AccuBoost® for Breast Cancer
- The breast is imaged using mammography equipment to identify the lumpectomy site in need of the boost dose. The power of the AccuBoost treatment is that the imaging equipment and radiation delivery system are combined in one platform, giving physicians the ability to accurately target the site and eliminate any guess-work.
- The AccuBoost applicators are positioned on the opposing sides of the breast to deliver a focused radiation field to the lumpectomy site.
- In the next step, the x-ray system is reoriented to target the radiation to the lumpectomy site from a different direction.
- A higher dose is accumulated in the target tissue while sparing the dose to normal skin and tissues.
Treating the Breast while Sparing the Heart
AccuBoost directs the radiation parallel to the chest wall, reducing the exposure to the organs below the chest wall when compared to traditional treatment. This is especially important when undergoing treatment of the left breast where radiation below the chest wall can reach the heart as well as the lungs.
Respiratory Gating is used when there is a concern that the tumor may move during treatment due to normal patient breathing patterns. This system allows the radiation beam to be “gated” or turned on and off in response to tumor motion. No other radiation therapy department in Lincoln has respiratory gating.
High Dose Rate (HDR) Brachytherapy is used quite frequently in our department. A small sealed radioactive source (Iridium-192) is placed in very close proximity or inside the area requiring radiation treatment. The radiation from the iridium-192 is very localized to the area around the source while healthy tissue farther from the source receives a much reduced dose. The advantage of brachytherapy is that the tumor can be treated with very high doses of localized radiation while reducing the probability of unnecessary damage to nearby healthy tissue. This treatment is very effective for benign or malignant skin cancers. It is also used for lung and gynecological treatments. A big part of our HDR program is the use of the Accuboost system used for image guided breast irradiation. Women with early stage breast cancer often choose to have a lumpectomy. To minimize the chance of cancer recurrence, doctors usually recommend a course of radiotherapy. The course of radiotherapy may include the use of Accuboost which is an IGRT system designed to easily locate the site of the surgical tumor bed and reduce the radiation dose to the heart and lungs.

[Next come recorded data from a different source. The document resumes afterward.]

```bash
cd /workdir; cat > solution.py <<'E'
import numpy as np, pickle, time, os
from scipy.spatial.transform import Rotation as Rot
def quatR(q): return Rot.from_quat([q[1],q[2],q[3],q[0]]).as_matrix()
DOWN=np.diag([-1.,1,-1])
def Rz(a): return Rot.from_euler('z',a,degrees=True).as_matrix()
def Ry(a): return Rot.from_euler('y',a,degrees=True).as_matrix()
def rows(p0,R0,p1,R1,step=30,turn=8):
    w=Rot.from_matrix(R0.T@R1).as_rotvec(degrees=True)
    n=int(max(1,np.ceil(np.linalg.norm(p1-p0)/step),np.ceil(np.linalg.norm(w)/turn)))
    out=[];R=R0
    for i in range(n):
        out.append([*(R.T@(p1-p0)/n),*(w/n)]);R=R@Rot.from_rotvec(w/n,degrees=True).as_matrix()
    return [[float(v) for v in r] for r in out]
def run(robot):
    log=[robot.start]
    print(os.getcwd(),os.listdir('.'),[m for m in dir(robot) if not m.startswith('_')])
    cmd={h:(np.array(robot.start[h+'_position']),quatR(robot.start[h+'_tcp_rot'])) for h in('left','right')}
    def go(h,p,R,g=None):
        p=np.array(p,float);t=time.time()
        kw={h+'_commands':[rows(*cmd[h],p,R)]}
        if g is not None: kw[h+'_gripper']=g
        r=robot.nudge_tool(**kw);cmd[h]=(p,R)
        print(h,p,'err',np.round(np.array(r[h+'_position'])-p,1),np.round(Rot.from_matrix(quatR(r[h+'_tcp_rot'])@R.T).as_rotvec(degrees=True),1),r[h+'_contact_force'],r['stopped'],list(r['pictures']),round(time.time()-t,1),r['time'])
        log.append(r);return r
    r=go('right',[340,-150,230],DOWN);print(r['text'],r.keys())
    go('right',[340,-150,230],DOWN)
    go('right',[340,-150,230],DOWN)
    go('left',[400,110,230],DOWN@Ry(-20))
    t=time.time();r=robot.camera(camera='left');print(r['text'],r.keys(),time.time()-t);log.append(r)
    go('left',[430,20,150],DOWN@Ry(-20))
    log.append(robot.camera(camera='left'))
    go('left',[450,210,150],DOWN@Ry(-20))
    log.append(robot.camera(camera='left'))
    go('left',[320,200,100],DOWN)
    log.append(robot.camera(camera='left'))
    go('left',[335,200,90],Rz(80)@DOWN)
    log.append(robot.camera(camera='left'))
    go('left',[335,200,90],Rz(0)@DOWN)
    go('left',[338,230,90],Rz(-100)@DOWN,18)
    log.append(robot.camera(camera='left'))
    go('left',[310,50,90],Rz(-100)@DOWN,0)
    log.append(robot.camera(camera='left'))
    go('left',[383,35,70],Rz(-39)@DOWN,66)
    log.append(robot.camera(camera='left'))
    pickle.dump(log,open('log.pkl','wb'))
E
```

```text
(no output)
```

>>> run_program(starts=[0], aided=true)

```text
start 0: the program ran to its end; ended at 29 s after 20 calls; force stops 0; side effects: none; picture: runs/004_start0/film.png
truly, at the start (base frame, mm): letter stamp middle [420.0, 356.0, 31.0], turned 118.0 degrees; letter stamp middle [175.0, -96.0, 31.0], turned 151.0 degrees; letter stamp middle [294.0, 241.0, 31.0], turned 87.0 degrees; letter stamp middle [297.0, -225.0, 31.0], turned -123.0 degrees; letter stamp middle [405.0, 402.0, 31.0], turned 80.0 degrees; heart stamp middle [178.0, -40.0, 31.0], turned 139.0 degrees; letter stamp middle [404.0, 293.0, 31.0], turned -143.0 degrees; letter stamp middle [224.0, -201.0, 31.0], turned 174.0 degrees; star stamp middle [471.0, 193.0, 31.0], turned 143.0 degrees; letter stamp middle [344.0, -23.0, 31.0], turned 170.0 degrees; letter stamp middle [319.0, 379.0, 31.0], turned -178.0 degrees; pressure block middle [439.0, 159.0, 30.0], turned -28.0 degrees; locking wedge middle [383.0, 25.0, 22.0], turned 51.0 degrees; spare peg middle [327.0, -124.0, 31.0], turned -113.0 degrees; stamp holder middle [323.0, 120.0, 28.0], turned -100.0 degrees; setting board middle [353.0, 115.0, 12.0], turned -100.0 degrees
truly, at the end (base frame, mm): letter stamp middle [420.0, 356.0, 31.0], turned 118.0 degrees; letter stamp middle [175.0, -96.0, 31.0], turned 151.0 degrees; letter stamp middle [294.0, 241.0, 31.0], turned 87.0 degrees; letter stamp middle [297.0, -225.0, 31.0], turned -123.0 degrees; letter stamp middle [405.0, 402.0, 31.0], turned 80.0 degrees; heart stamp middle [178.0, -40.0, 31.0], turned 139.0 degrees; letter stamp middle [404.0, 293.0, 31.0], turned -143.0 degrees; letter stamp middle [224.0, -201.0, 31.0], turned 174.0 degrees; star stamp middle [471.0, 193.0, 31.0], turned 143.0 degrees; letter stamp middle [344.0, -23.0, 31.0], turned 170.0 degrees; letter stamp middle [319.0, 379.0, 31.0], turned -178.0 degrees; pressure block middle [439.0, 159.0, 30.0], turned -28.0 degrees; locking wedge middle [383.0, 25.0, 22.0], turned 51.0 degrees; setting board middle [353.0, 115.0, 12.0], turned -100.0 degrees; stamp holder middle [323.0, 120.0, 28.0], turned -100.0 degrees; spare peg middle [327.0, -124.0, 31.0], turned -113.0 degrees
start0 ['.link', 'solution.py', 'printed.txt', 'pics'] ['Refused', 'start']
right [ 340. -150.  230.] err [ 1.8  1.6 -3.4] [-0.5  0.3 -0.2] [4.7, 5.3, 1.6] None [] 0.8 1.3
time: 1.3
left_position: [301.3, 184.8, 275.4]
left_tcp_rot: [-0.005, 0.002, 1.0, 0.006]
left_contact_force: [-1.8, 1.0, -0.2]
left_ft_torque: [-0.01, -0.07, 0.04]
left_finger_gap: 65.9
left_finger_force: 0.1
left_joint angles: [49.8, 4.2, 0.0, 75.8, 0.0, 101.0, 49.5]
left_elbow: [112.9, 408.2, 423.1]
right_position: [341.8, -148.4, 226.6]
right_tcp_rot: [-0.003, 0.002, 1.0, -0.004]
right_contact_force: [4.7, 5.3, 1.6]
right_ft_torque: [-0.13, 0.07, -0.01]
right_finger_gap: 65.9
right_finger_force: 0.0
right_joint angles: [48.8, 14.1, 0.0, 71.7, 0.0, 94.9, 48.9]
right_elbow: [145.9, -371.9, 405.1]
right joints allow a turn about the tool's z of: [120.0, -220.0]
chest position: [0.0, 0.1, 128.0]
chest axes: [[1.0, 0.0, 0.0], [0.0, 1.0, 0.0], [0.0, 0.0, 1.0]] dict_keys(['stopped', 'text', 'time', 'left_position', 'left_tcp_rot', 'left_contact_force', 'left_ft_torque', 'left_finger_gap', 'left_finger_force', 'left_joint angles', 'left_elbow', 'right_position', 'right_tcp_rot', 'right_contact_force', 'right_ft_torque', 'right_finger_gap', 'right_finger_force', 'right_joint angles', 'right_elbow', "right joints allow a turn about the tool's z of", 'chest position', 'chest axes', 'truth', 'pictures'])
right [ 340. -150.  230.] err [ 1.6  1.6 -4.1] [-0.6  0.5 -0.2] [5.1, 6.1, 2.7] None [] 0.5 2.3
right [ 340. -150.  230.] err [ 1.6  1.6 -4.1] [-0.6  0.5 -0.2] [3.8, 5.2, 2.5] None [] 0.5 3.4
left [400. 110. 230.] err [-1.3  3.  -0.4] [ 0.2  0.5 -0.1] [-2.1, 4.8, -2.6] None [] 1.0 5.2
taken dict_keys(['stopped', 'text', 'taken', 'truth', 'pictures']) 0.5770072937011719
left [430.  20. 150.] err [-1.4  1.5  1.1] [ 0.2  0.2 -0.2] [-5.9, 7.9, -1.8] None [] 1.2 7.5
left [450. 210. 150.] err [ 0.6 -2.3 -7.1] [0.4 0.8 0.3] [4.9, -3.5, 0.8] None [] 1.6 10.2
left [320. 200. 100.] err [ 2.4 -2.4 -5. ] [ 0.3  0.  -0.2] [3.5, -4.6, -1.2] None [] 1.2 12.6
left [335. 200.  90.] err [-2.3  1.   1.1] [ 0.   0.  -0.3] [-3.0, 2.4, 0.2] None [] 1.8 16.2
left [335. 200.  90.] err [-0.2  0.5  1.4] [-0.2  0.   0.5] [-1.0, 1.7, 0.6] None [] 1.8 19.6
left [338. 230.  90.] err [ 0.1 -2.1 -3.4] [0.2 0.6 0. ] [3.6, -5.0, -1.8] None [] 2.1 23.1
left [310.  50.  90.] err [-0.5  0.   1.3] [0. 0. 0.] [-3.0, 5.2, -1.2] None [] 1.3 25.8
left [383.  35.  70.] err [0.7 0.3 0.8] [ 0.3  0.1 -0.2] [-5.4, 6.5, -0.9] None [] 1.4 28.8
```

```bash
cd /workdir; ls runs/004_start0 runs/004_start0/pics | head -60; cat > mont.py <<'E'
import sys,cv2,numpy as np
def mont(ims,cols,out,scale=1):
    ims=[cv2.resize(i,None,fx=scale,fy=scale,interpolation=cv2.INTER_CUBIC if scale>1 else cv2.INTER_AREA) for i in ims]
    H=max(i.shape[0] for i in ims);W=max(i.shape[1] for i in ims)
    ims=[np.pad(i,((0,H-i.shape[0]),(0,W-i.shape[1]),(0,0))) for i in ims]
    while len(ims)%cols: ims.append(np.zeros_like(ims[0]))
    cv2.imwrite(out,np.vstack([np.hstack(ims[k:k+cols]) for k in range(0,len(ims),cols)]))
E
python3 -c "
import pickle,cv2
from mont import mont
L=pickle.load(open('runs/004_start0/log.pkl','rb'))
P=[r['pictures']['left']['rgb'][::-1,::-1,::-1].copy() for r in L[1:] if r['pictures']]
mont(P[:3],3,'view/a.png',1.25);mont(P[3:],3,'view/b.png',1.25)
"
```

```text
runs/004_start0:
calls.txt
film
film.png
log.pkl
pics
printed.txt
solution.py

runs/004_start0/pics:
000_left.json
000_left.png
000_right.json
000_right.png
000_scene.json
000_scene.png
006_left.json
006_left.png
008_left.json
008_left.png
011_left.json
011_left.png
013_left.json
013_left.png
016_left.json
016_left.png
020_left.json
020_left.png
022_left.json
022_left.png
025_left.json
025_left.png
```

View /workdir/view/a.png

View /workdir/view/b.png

Selective Internal Radiation Therapy
Selective Internal Radiation Therapy is used by Interventional Radiologists at CHI Saint Elizabeth for the treatment of tumors in the liver. When it is not possible to surgically remove these tumors, radioactive microspheres are infused via a small catheter into the portal vein to deliver yttrium-90 directly into the liver tumors. Clinical trials have demonstrated safety and efficacy of Y-90 treatment of both primary and metastatic liver malignancies.
Our department uses radiation therapy for several applications in non-malignant conditions, such as the treatment of trigeminal neuralgia, acoustic neuromas, severe thyroid eye disease, prevention of keloid scar growth, and heterotopic ossification.